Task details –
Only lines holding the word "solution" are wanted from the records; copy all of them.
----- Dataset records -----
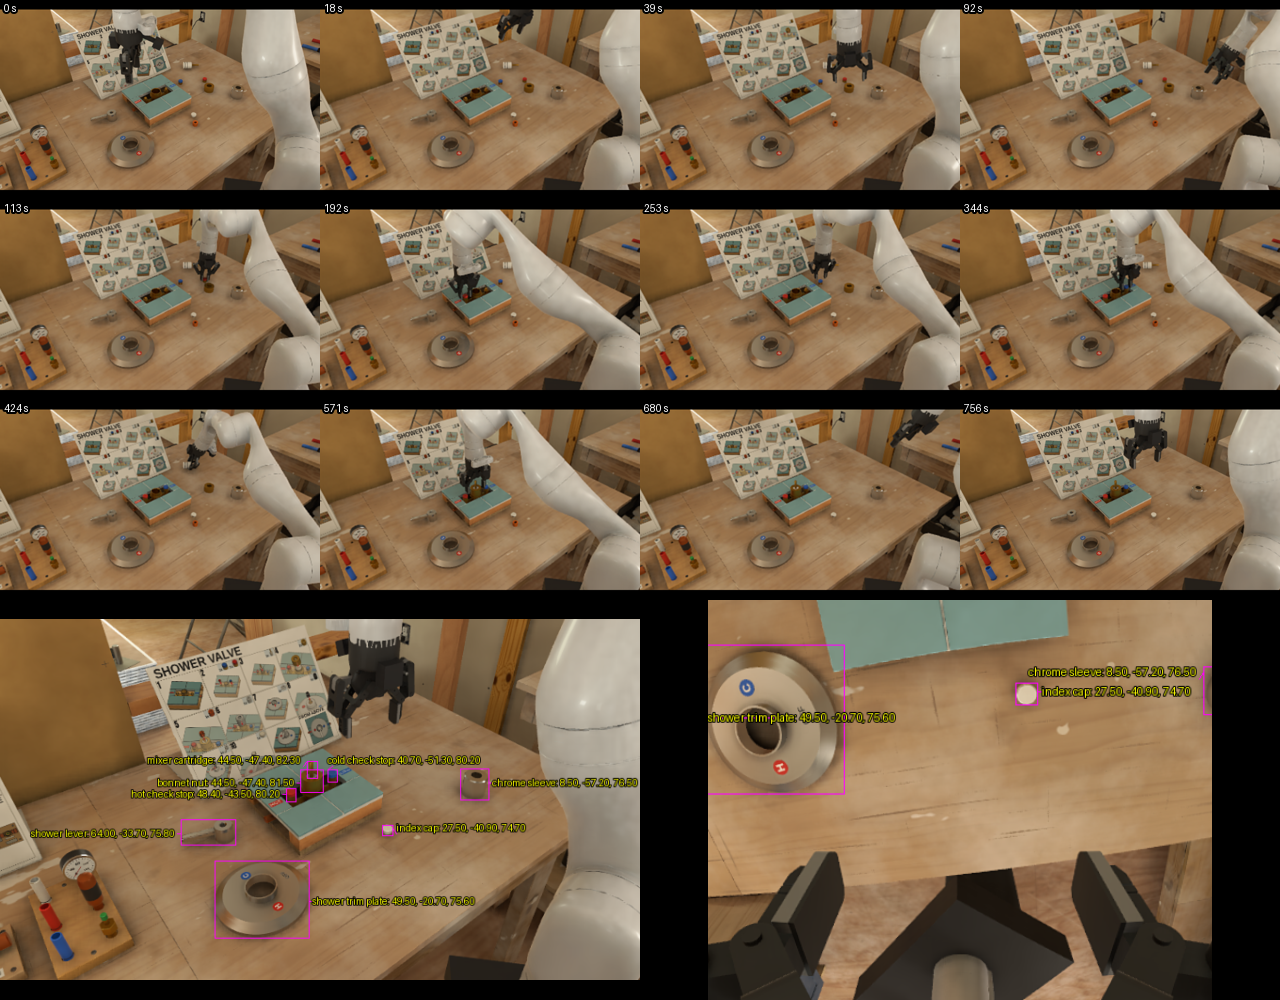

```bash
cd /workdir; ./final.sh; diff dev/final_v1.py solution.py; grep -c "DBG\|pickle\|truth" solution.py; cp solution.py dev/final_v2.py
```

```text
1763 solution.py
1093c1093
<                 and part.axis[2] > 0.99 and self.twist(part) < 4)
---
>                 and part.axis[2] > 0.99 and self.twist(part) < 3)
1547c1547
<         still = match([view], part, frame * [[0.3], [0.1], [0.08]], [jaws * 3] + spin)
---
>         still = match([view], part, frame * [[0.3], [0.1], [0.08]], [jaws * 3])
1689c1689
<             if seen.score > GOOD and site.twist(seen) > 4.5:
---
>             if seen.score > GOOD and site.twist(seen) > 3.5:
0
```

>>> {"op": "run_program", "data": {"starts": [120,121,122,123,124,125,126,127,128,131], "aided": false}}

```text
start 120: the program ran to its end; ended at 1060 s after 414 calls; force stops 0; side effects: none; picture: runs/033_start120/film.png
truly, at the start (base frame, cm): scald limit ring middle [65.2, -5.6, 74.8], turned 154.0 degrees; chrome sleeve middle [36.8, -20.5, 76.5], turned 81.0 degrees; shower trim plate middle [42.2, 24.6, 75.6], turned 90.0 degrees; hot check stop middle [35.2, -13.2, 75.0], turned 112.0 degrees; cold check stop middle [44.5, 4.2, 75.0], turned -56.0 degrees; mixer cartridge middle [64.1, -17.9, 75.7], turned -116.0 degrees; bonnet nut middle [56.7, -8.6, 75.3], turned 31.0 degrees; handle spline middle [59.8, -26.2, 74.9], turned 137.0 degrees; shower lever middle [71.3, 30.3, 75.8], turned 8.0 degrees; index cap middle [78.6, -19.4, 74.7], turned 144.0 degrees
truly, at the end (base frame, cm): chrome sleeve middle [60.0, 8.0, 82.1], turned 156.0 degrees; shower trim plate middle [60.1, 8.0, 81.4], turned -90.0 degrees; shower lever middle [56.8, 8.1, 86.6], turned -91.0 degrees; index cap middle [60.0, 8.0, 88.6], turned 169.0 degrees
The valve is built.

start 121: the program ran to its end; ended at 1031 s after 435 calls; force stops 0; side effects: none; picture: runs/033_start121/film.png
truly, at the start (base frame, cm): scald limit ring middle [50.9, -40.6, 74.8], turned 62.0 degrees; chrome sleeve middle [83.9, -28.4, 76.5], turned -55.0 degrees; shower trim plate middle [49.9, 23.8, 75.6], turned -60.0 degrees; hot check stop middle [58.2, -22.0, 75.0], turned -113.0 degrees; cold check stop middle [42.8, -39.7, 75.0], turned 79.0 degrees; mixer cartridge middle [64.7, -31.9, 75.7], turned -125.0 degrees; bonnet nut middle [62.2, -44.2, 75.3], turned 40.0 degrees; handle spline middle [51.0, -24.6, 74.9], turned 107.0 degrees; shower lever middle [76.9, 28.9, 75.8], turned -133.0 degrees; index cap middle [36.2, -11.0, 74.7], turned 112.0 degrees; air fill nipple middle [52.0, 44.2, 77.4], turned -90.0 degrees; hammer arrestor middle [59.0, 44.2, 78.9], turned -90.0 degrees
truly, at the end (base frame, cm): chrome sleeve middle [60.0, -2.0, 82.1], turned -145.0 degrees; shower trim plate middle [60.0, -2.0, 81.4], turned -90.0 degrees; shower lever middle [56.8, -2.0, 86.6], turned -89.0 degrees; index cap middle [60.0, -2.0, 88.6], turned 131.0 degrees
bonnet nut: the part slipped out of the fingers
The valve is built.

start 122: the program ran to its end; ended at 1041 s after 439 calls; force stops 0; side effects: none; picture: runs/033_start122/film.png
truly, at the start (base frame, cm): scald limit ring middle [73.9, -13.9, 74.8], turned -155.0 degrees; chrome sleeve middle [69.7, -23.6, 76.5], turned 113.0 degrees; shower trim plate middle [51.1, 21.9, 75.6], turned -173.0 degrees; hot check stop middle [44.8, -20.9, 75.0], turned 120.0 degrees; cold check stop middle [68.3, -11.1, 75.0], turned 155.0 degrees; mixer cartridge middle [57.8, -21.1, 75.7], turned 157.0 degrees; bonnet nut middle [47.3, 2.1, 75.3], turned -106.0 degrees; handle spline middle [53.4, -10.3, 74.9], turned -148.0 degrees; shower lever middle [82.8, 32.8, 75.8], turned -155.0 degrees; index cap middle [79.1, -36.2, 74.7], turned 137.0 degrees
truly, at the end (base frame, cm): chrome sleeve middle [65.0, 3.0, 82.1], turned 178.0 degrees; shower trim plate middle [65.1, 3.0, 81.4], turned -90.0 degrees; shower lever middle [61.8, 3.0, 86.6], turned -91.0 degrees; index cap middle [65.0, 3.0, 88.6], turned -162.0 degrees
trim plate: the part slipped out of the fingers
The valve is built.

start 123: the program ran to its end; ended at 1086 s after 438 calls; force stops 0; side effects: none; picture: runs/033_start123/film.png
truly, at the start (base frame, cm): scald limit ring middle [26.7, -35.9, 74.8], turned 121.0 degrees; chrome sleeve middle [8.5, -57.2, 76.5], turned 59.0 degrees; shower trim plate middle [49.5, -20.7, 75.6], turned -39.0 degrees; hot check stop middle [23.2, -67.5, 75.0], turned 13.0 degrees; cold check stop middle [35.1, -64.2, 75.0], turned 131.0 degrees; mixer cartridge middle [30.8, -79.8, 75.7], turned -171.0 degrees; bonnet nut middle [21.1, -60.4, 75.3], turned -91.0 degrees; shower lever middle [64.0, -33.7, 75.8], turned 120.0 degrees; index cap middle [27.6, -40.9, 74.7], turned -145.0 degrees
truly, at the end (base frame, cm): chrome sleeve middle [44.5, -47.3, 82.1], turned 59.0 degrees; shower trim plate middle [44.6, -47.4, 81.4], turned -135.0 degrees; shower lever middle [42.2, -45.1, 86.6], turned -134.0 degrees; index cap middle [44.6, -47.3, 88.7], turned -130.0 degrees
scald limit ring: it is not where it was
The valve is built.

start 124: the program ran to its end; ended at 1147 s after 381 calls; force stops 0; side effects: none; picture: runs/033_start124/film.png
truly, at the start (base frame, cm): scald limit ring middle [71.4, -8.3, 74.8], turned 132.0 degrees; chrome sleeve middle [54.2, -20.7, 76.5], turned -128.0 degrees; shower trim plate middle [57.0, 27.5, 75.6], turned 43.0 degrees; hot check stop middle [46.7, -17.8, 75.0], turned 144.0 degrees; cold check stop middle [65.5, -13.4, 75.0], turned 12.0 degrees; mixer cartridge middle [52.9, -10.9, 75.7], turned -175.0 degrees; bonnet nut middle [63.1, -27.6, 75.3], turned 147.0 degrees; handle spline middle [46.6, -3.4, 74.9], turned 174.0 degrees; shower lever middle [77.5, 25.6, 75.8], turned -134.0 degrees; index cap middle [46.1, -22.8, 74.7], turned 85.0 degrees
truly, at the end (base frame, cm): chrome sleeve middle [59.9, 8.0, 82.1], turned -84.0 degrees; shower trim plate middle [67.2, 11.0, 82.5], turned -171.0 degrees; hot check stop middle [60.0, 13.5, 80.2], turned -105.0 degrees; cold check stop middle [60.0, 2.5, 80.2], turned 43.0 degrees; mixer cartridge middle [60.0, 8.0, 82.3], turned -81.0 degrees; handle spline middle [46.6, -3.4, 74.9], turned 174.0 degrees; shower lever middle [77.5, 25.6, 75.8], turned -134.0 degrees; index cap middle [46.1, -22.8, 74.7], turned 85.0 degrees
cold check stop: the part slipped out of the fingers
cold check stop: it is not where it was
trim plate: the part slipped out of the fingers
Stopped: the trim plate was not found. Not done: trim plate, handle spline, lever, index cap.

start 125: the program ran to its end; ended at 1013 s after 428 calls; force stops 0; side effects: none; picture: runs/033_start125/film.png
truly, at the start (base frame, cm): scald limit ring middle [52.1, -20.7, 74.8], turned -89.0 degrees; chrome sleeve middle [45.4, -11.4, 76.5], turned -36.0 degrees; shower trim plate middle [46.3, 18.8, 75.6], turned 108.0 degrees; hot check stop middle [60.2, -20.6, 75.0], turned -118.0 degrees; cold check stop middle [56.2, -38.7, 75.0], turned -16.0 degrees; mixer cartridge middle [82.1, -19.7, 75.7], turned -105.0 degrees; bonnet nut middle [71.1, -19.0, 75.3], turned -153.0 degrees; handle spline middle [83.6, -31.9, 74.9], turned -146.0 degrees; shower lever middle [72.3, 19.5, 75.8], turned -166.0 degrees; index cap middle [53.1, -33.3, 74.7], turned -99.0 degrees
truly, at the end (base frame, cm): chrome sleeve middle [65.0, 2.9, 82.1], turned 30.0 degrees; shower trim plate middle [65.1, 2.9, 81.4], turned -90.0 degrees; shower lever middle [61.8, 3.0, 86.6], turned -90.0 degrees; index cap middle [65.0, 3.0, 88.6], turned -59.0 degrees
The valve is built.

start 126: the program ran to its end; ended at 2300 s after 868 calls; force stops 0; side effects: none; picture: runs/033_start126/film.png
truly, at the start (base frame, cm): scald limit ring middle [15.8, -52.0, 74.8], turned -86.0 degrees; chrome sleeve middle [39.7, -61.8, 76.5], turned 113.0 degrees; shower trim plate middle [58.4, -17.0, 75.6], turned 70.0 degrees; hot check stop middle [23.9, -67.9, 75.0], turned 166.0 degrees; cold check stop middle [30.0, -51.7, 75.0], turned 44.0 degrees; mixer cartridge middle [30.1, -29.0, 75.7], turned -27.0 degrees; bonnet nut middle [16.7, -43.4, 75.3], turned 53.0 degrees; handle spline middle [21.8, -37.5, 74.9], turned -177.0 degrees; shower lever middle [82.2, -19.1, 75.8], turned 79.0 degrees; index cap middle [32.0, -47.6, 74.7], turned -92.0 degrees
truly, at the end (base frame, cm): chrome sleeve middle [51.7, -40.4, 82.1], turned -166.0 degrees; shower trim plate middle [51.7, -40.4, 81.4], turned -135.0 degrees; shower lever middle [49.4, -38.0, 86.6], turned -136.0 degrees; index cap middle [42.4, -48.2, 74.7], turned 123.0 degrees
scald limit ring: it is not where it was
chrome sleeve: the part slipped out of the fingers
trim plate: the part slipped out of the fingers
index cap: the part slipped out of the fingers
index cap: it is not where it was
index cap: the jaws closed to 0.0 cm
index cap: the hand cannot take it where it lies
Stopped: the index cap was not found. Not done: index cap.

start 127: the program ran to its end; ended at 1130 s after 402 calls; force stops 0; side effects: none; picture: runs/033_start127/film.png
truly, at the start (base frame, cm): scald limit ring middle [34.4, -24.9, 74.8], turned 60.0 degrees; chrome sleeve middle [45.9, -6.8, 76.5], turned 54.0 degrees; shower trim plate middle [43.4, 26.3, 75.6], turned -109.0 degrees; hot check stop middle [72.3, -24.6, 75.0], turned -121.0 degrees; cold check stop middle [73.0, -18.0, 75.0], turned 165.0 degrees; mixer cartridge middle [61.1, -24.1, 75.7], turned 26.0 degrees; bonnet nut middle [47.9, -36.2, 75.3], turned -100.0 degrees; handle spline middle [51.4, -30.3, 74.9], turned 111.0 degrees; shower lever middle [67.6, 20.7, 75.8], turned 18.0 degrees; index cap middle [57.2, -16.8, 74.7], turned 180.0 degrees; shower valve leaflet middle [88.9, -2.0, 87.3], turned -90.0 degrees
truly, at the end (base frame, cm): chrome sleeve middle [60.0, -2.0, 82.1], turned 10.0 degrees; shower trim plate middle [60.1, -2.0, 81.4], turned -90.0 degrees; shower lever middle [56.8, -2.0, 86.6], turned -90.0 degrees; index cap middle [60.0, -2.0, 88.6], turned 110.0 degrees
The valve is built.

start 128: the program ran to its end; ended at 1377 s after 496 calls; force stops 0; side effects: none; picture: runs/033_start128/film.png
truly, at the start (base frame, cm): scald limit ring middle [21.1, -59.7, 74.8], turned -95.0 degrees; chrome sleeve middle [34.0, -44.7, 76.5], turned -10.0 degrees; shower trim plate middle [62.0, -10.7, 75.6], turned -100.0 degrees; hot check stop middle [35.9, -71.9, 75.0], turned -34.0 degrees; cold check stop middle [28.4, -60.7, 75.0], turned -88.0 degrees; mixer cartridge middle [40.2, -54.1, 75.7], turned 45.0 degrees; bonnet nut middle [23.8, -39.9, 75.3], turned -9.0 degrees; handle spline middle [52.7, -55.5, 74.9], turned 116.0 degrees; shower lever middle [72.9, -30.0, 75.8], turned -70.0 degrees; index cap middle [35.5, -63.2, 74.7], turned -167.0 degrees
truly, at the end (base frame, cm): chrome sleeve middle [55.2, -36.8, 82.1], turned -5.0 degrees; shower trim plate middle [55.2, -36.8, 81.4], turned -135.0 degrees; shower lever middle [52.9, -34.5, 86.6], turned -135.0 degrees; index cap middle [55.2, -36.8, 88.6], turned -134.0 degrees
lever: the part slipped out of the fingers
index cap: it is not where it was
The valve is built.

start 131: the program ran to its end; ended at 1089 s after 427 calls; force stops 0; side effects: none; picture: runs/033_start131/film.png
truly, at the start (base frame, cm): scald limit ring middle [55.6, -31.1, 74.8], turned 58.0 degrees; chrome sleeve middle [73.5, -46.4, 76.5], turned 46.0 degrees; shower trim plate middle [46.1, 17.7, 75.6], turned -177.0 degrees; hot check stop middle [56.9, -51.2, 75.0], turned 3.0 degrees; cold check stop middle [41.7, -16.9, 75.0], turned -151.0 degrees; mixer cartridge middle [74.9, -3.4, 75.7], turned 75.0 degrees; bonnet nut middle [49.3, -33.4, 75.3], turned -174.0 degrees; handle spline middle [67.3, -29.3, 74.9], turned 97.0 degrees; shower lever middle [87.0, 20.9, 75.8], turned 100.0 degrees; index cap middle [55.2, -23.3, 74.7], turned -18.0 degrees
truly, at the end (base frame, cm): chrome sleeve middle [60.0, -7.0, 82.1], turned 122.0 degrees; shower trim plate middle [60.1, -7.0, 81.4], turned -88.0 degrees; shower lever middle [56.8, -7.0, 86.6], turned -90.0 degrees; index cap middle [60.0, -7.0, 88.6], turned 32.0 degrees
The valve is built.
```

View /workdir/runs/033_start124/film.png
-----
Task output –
cd /workdir; ./final.sh; diff dev/final_v1.py solution.py; grep -c "DBG\|pickle\|truth" solution.py; cp solution.py dev/final_v2.py
1763 solution.py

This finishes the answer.